Стало известно, что управляющий, а за ним и некоторые заводские чины подписались вместе с рабочими, отдавая свои тридцать копеек с каждого получаемого ими рубля. И об этом говорили все.

– Вот это да! Значит, и они, как мы, держатся за свой завод?

– Оно конечно, – говорили другие, – от больших-то рублей легче выделить долю, чем от малых копеек, когда каждый грош на счету.

– А могли бы не отдавать, – резонно замечали третьи.

Не глуп был Турчанино-Турчаковский – знал, что делал.

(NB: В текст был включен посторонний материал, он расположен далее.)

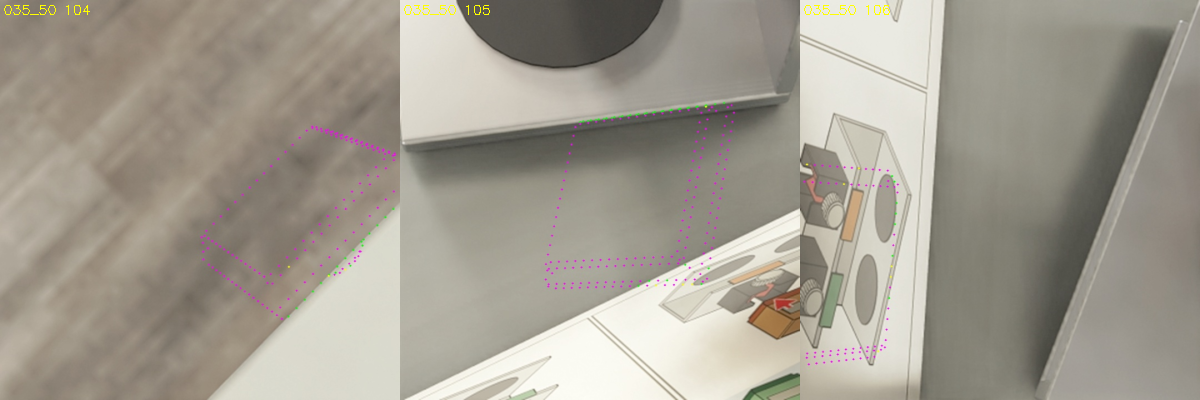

Прошла неделя, а потом другая. Стали поговаривать, что зря, видно, собирали подписи, зря надеялись на казну. И когда рабочие готовы были махнуть рукой и ждать неизбежного конца, к дому Матвея Романовича подкатила карета управляющего.

– Его превосходительство просит вашу честь, господин Зашеин, не отказать в милости приехать к нему, – сказал прибывший лукавый писец, служивший при самом, при его квартире.

Лошади были посланы и за остальными девятью ходоками. Матвея Романовича везли на полных рысях, и кучер на всю плотину кричал: «Эй, поберегись!», хотя никого и не было на дороге в этот воскресный день.

Послы от цехов снова собрались в большой гостевой комнате господского дома. Тишина. Молчание. Сердца готовы выскочить от ожидания. Что-то скажет он… Зачем-то медлит… И все смотрят на бездвижную высокую двустворчатую белую дверь с золотой резной окантовкой по краям филенок.

Слышно, как считает секунды двухаршинный маятник старинных часов, стоящих на полу. А секунды длинны, как зимние ночи. Яркий день за окном и тот не светел.